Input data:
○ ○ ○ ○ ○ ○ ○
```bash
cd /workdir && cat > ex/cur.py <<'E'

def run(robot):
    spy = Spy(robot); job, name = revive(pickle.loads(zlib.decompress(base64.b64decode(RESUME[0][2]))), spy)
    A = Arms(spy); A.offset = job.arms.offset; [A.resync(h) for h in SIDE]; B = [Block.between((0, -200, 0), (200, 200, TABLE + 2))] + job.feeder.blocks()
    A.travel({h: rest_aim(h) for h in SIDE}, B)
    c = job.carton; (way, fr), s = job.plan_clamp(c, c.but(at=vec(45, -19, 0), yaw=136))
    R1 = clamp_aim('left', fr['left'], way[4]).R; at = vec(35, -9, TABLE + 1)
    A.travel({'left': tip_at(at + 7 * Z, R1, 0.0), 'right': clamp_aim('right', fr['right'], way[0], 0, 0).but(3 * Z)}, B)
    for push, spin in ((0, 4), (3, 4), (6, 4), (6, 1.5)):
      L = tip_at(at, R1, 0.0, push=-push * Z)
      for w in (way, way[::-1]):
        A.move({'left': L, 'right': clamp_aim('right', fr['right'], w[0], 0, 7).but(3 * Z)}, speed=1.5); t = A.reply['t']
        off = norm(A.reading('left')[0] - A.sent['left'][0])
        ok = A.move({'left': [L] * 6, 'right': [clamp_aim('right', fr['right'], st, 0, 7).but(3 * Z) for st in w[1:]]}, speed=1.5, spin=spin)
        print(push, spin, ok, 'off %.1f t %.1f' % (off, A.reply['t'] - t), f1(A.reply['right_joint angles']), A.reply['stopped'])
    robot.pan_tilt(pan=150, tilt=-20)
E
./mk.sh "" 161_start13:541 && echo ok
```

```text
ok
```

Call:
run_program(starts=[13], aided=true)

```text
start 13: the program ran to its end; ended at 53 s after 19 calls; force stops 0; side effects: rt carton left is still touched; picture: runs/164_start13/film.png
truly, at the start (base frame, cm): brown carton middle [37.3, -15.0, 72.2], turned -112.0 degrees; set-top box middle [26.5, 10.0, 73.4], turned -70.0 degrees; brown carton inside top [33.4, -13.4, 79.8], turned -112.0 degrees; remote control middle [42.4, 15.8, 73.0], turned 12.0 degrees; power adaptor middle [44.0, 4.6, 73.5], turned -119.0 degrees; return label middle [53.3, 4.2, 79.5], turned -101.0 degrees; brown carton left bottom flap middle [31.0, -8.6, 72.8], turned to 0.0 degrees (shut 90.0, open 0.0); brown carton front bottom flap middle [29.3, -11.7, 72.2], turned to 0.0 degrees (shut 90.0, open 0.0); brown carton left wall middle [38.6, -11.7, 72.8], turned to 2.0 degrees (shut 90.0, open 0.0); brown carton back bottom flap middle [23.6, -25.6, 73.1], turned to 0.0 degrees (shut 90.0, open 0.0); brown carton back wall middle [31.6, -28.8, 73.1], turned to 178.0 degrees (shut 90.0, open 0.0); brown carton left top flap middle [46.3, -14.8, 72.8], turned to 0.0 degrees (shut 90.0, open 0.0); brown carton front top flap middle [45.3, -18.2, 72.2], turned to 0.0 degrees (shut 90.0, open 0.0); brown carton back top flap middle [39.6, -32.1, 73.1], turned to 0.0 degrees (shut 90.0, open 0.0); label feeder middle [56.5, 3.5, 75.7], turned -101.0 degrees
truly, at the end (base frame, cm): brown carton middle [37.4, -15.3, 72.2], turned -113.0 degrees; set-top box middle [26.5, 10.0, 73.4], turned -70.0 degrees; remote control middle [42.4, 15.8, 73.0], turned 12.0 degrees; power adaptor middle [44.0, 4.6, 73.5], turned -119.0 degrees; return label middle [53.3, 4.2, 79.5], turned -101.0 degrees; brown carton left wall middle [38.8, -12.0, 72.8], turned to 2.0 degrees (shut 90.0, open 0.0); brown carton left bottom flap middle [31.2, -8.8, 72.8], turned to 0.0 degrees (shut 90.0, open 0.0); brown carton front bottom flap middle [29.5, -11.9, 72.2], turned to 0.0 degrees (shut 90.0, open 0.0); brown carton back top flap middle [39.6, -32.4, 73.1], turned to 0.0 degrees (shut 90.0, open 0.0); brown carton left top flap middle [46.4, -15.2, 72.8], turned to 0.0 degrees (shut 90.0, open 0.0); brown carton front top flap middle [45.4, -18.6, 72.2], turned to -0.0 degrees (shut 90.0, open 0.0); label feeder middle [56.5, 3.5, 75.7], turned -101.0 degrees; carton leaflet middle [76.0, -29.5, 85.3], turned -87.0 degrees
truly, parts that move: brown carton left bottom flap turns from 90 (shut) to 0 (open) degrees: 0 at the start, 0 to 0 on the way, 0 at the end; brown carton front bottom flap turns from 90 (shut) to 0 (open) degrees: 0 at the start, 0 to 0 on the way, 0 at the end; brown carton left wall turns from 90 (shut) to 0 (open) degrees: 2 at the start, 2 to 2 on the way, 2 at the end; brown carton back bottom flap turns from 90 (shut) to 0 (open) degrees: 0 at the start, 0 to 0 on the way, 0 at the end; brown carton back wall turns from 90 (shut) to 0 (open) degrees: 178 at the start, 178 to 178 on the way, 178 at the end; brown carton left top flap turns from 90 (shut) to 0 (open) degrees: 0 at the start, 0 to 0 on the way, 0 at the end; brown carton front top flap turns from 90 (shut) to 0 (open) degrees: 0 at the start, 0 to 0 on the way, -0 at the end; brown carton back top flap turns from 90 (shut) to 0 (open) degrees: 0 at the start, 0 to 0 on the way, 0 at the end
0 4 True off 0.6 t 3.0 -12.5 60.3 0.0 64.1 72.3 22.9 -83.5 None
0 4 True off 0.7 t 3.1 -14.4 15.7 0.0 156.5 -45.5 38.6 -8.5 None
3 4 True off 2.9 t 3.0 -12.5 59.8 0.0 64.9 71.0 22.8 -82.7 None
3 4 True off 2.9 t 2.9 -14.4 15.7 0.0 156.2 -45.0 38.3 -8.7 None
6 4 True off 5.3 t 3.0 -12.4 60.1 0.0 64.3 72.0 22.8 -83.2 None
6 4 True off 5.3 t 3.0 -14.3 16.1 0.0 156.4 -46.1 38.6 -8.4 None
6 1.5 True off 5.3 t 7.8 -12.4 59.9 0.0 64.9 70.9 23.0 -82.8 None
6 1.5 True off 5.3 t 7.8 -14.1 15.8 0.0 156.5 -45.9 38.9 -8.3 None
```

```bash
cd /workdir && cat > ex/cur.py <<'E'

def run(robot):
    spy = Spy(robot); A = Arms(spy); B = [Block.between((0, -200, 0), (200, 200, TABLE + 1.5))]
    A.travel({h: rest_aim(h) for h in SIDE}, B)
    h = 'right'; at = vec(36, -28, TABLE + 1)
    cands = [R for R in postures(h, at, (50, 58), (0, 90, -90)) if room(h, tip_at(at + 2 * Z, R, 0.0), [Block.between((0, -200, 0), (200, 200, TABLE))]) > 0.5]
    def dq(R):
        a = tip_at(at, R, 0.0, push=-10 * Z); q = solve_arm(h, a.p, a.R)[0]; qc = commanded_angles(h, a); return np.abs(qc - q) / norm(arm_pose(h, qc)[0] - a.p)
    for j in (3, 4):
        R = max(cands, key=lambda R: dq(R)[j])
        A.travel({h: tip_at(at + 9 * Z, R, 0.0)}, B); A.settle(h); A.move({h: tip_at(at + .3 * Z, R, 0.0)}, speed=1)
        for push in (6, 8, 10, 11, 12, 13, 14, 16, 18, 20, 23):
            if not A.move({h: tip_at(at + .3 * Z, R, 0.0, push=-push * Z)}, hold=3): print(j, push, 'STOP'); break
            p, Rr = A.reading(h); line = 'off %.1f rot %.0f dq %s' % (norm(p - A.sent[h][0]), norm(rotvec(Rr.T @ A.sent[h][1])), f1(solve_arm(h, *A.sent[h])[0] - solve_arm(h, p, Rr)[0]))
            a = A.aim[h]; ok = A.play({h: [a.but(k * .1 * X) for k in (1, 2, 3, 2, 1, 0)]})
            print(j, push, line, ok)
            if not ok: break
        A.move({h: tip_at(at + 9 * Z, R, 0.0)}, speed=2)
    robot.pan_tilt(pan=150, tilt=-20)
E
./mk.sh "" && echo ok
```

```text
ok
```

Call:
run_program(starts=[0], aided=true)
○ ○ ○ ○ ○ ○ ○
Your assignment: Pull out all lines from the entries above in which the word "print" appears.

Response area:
        print(push, spin, ok, 'off %.1f t %.1f' % (off, A.reply['t'] - t), f1(A.reply['right_joint angles']), A.reply['stopped'])
            if not A.move({h: tip_at(at + .3 * Z, R, 0.0, push=-push * Z)}, hold=3): print(j, push, 'STOP'); break
            print(j, push, line, ok)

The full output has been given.